Westfield Group to Sell Strongsville’s SouthPark Mall

By Adrian Maties, Associate Editor The Westfield Group, the world’s second-largest shopping mall owner, announced plans to sell eight non-core U.S. shopping centers for $1.2 billion in order to pay off debt and invest in higher-profile projects. Greenwich, Conn.-based Starwood Capital Group will acquire a 90 percent stake in seven centers. The eighth property, Eastland, a [...]

The Westfield Group, the world’s second-largest shopping mall owner, announced plans to sell eight non-core U.S. shopping centers for $1.2 billion in order to pay off debt and invest in higher-profile projects. Greenwich, Conn.-based Starwood Capital Group will acquire a 90 percent stake in seven centers. The eighth property, Eastland, a power center in West Covina, Calif., is being sold in a separate transaction.

Among the seven properties going to Starwood is the Westfield SouthPark Mall in Strongsville. With more than 1.6 million square feet of leasable space, Southpark is one of Northeast Ohio’s busiest and largest malls. Recently it was valued at $262.3 million.

The mall opened for business in 1996. The Westfield Group acquired it in 2002 from the Richard E. Jacobs Group Inc. It gave the mall a new name and invested  $150 million to expand and reconfigure it in 2006, adding 25 more stores and a Cinemark movie theater. SouthPark has 168 stores and is anchored by Dillard’s, Sears, JCPenney, Macy’s, Kohl’s, Dick’s Sporting Goods and Cinemark Theatres.

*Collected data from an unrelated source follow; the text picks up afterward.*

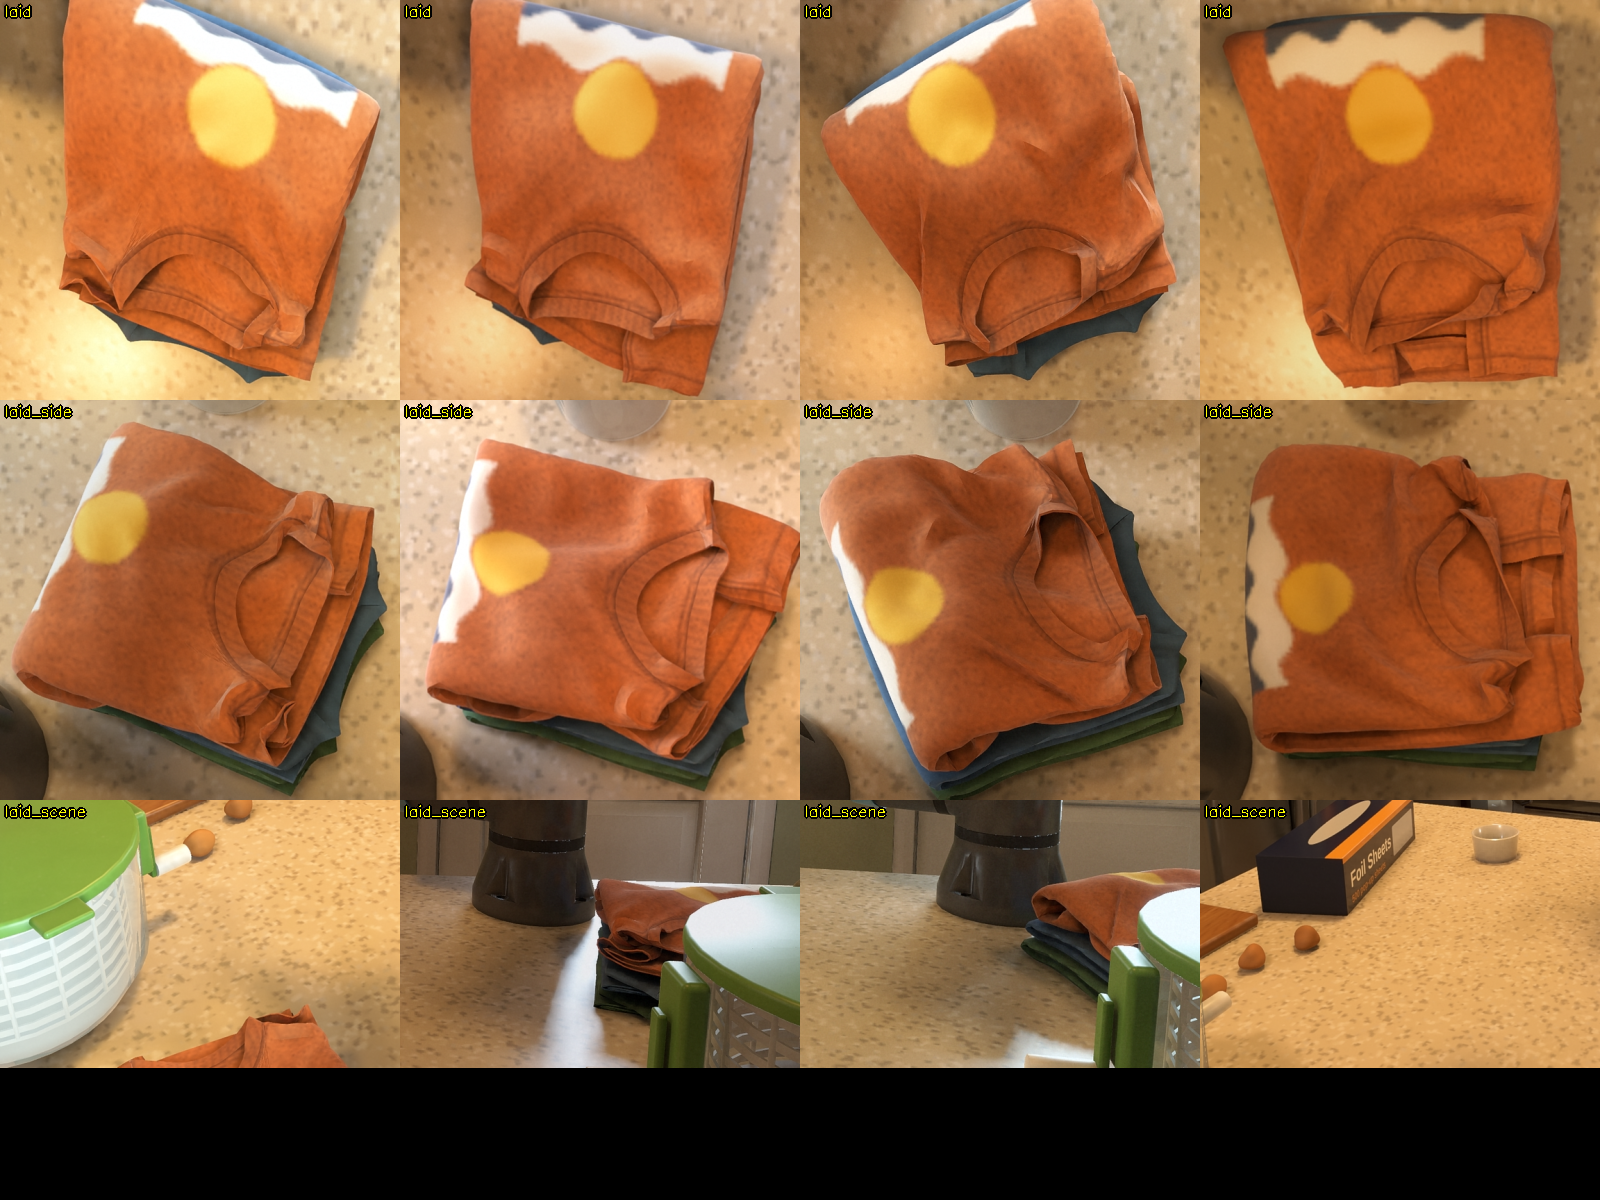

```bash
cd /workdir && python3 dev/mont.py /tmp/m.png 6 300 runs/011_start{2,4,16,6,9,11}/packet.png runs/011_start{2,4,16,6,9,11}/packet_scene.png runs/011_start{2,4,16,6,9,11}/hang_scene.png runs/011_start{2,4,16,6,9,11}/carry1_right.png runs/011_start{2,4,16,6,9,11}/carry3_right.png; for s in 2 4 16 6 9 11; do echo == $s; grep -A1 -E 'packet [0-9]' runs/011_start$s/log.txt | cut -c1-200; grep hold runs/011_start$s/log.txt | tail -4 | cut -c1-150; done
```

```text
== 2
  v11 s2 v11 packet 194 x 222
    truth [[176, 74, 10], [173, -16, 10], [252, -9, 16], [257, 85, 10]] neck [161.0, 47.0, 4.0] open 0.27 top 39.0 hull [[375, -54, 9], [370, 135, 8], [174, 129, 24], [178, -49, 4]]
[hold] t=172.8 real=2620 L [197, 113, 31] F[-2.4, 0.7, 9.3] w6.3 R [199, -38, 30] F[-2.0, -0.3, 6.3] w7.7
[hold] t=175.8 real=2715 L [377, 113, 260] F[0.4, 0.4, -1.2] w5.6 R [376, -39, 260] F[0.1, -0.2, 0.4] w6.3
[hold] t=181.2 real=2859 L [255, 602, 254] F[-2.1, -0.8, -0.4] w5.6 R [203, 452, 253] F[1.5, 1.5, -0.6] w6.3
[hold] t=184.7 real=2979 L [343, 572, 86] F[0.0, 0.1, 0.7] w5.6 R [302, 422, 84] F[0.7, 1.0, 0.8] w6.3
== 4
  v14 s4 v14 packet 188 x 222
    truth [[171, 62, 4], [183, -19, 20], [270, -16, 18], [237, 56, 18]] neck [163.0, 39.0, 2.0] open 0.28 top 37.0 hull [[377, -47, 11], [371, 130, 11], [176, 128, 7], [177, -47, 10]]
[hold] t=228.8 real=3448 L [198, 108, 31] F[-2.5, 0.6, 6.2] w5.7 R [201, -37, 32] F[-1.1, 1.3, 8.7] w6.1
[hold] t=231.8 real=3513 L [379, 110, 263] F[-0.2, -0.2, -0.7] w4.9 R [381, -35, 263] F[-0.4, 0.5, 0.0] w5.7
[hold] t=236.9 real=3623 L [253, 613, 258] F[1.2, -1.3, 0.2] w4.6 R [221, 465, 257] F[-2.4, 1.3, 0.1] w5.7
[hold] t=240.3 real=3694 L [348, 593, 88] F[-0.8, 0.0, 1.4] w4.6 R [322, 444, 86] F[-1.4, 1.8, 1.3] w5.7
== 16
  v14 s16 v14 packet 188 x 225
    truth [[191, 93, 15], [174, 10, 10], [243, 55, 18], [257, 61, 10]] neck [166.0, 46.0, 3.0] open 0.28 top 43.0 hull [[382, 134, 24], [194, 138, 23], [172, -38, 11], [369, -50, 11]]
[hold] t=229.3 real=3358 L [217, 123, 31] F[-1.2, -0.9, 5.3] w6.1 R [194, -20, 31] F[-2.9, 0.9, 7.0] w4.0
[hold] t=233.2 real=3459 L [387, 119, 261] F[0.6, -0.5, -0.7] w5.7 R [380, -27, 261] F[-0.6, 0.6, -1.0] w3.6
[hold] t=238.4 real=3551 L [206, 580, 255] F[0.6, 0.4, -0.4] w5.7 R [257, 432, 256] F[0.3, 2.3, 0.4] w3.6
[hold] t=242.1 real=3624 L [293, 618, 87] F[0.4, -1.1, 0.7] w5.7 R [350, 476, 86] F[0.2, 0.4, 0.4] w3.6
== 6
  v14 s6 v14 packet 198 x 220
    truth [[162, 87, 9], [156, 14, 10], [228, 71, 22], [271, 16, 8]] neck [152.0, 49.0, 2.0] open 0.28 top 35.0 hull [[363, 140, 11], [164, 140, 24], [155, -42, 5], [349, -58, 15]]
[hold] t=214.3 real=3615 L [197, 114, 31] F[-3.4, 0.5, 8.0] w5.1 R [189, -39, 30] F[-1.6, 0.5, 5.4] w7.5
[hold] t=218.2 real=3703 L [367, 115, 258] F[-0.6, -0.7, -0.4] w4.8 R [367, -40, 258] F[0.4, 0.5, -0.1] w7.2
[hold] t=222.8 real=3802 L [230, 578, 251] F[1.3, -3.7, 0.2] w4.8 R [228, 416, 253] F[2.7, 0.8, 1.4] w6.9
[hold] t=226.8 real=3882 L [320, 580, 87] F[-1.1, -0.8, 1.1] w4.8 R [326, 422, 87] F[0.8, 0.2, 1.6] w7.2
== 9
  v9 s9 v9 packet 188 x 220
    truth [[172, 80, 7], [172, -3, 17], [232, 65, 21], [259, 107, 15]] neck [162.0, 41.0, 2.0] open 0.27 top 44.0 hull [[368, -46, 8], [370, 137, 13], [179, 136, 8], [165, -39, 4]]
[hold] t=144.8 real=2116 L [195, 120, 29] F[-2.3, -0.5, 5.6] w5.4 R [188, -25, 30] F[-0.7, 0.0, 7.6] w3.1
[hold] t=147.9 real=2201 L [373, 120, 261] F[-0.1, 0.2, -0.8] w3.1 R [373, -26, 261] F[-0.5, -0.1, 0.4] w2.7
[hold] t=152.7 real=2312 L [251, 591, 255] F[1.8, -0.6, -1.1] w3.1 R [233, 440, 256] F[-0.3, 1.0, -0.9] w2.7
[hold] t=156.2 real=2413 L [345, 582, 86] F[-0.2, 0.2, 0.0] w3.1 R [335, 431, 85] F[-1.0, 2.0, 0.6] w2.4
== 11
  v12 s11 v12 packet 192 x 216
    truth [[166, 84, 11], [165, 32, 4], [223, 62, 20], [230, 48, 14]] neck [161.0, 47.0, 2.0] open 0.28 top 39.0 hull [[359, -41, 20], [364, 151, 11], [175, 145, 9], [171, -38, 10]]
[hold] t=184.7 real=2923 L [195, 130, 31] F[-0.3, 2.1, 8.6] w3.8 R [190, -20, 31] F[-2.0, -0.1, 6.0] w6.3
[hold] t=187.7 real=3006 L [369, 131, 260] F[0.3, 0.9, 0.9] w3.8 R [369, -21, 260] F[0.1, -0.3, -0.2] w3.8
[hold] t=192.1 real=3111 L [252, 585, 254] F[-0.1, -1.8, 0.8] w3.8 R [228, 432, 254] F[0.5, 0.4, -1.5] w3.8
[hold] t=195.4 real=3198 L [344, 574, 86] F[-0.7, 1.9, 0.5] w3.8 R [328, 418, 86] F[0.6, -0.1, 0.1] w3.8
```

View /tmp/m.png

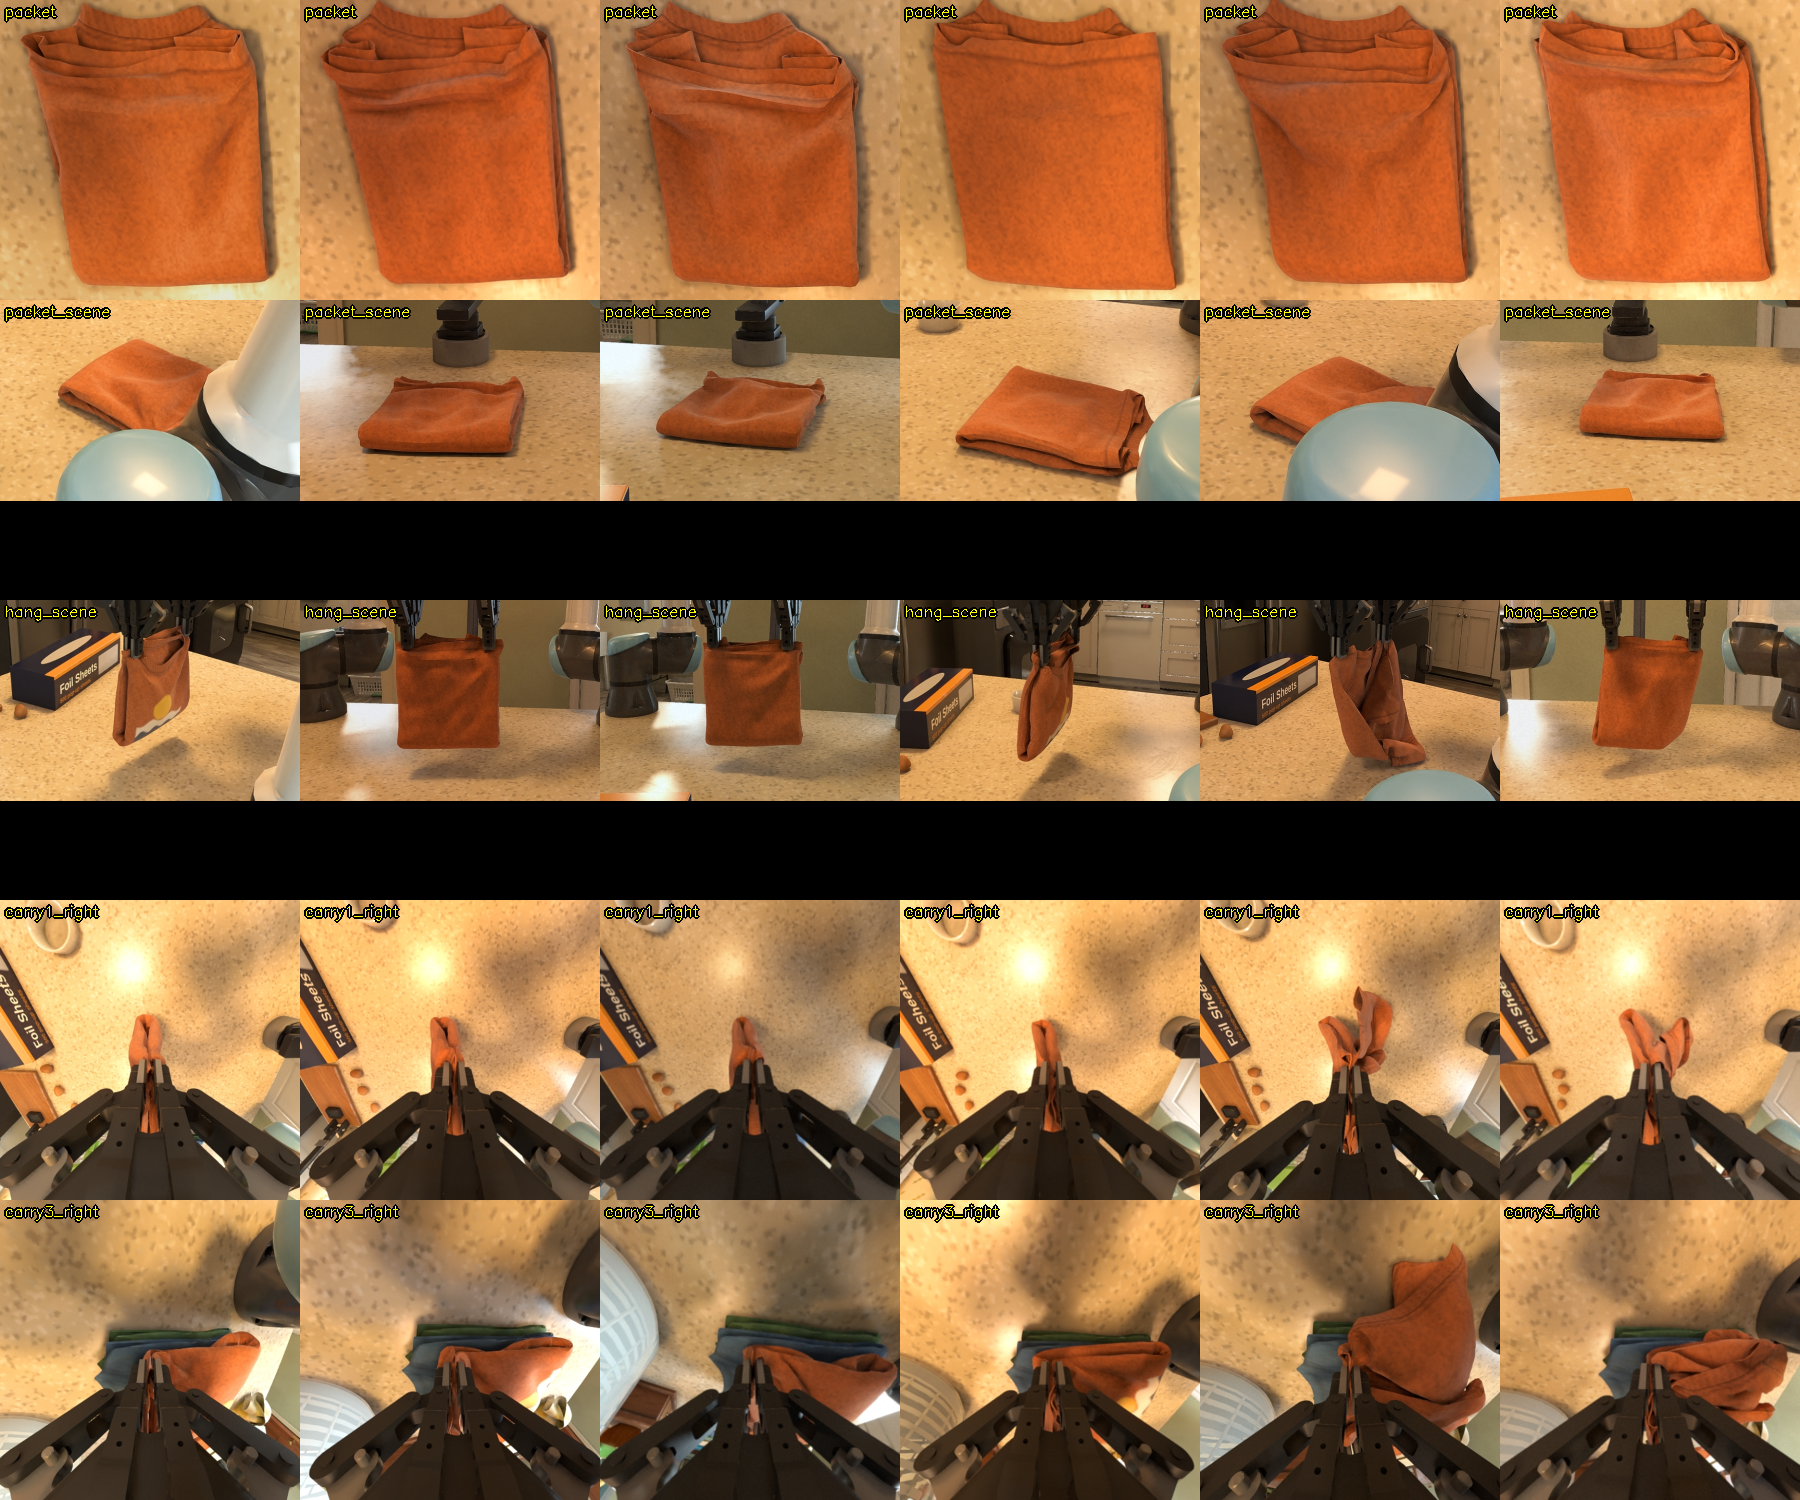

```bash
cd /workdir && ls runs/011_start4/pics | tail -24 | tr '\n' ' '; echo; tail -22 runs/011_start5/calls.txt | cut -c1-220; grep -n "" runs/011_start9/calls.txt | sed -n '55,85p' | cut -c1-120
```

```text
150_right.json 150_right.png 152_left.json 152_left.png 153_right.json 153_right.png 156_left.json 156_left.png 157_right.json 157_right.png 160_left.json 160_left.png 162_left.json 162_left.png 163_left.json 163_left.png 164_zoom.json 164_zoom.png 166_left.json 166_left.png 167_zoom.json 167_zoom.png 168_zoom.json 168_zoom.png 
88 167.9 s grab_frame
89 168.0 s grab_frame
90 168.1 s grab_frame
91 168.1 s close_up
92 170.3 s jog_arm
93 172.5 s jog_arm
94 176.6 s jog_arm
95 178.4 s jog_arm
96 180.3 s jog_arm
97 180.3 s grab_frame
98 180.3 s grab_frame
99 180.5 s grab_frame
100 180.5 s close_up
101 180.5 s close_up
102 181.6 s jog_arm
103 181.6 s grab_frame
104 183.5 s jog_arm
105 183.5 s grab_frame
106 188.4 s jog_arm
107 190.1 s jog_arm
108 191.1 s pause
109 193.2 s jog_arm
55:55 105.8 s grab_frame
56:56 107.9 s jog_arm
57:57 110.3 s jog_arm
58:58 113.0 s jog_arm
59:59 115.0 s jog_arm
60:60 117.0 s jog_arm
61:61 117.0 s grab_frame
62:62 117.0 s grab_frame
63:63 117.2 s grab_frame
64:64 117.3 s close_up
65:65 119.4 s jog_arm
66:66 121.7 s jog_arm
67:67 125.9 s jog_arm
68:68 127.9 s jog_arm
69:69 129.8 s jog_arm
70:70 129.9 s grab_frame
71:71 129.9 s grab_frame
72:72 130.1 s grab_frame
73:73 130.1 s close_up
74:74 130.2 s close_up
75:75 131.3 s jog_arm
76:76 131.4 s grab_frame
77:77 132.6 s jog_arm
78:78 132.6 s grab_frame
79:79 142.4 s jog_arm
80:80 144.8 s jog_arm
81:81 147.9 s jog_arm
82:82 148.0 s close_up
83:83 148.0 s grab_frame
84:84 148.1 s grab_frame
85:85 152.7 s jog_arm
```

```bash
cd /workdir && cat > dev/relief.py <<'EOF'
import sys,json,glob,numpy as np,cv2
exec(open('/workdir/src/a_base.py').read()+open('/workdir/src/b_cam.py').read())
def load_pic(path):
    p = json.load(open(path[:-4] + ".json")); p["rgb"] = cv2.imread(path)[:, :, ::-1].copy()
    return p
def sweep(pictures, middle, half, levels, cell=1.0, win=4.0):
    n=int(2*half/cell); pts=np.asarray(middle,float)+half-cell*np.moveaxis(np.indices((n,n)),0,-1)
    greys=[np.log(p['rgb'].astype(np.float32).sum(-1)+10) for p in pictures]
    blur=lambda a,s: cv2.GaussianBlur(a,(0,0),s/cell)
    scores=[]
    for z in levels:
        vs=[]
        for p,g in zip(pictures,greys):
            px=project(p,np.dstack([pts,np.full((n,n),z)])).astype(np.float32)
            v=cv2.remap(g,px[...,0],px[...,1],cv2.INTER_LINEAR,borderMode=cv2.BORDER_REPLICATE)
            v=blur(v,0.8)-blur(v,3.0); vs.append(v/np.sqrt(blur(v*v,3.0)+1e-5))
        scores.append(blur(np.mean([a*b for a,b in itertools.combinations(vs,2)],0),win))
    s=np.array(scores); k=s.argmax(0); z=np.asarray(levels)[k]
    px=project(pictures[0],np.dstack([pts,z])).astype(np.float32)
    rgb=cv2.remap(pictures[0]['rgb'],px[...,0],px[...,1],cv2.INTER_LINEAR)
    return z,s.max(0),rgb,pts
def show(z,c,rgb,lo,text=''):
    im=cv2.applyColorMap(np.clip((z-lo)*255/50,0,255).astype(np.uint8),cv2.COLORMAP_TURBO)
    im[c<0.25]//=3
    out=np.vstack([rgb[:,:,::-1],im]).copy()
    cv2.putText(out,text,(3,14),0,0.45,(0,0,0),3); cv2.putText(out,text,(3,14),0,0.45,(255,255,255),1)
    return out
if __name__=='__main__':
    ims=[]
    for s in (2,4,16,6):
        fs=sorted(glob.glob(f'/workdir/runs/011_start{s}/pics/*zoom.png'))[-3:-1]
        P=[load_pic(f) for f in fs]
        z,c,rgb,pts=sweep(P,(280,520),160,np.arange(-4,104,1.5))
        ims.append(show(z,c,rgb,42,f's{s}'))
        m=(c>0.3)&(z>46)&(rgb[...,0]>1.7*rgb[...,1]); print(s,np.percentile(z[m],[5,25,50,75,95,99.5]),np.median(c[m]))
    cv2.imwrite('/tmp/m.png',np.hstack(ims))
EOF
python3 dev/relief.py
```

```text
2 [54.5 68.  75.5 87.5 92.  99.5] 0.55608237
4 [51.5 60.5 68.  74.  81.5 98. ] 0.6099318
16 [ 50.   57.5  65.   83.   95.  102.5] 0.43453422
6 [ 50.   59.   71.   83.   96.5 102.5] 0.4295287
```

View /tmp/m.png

The Sydney, Australia-based shopping center group has three other malls in Ohio (Belden Village in Canton, Great Northern in North Olmsted and Franklin Park in Toledo) that have also been put up for sale. SouthPark is the only Ohio property in the deal with Starwood.

The Starwood transaction is expected to close in the second quarter of 2012. SouthPark is the largest of the seven properties. The other properties being sold are:

  • Solano, Fairfield, Calif., 1.1 million square feet;
  • Louis Joliet, Chicago, 971,000 square feet;
  • Gateway, Lincoln, Neb., 969,000 square feet;
  • Chicago Ridge, Chicago, 838,600 square feet;
  • Westland, Miami, 868,000 square feet;
  • Metreon, San Francisco, 282,000 square feet.

Westfield Group co-CEO Peter Lowy stated in a press release that the move “represents a further step in our strategic plan to increase return on equity and long-term earnings growth. The proceeds from the transactions will initially pay down corporate debt and then be redeployed in higher-return redevelopment opportunities in the U.S., including the World Trade Center.” The company owns 55 U.S. malls, and has put 17 of them on the market.